Evelyn Brooks Higginbotham, the panel organizer and facilitator, will discuss “Portraits in Multimedia,” which she conceived of as an instructional project for students in building an electronic archive of video interviews with several hundred leaders and residents in local communities in Africa and the African diaspora. The local focus includes black communities in the US, such as immigrant groups from Africa and the Caribbean (e.g. Cape Verdeans, Dominicans, Ethiopians, Haitians, and Senegalese). The portraits serve as the basis for a number of goals: interactive teaching and learning with students and faculty in universities in the US and in Africa; on-the-ground experience in documenting and analyzing the work of community leaders and social/cultural institutions (faith-based; health and human rights groups; restaurants, educational institutions); multimedia training and analysis; and post-production editing. This e- archive will be extremely useful for language learning, as well as for preserving knowledge of activities, personalities, and organizations. The project has been adopted in courses in African languages and cultures, and will be utilized in courses on film, health, music and art, religion, and education.

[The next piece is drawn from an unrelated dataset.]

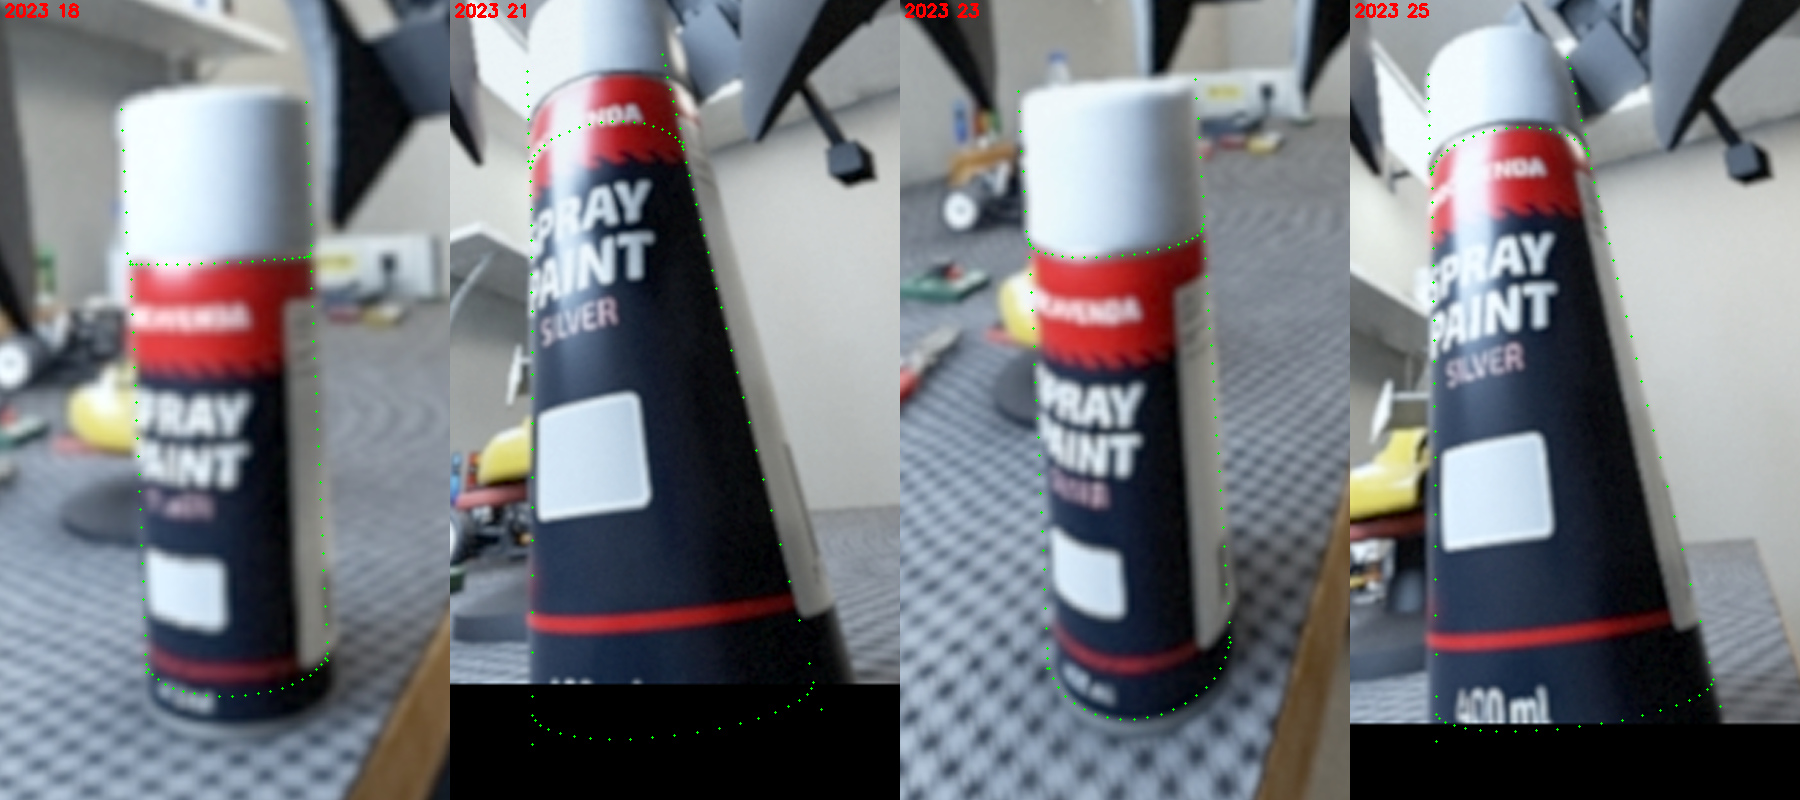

John Mugane created the Africa’s Sources of Knowledge Digital Library (ASK-DL) in order to save endangered African languages. These languages are largely unwritten and have thus gone unrecorded. Indeed, all the knowledge that they have produced will be soon lost to history. Contrary to Western depictions, African communities have always had a way of preserving a record of their past—through oral histories and sometimes written traditions. Today the ability to preserve history through languages, stories, cultures, and memory is greater than at any time before. This is because of digital technology. Building the online library transforms knowledge in its full expression, i.e., written, aural, spoken, and visual aspects, thus reaching the literate and the illiterate, the affluent and the poor. Mugane’s paper argues that the online library ASK-DL provides a model to be replicated across a number of countries through its digitization of rare and out-of-print documents written in Africa’s languages. The primary documents in the library include audio-visual resources relating to public and private correspondences, oral histories, unpublished booklets, poetry, essays, treatises, travelogues, and inventories and records of a variety of topics. The project’s current target is 5000 documents with an expected annual growth of 1000 documents per script. The greater part of digital archiving will take place in Africa with the full participation of Africans using the different writing systems. The ASK-DL document management system will be freely accessible online.

Carla Martin will discuss funana.org,which she created as the social engagement dimension of her doctoral dissertation. This online clearinghouse and directory for Cape Verdean studies makes it possible for visitors to the site to buy books from the National Library of Cape Verde, to study Cape Verdean language, music, literature, and art, and to find institutes of higher learning, scholars, and websites that support research on Cape Verde. For Martin, the site reflects her larger goals of promoting the Cape Verdean language to equal status with the colonial language of Portuguese and of collaborating with Cape Verdean scholars to represent Cape Verdean culture. The paper will also address the use of digital tools to promote social engagement in undergraduate classrooms, bridging the research-teaching divide. Using case studies from two classes taught in Harvard’s Department of African and African American Studies, Martin will demonstrate how students can become active agents in socially engaged projects of applied anthropology, online curation, and public scholarship.”

Patrick Vinck, a co-founder of KoBo, will discuss the role of digital data research in the advancement of human rights.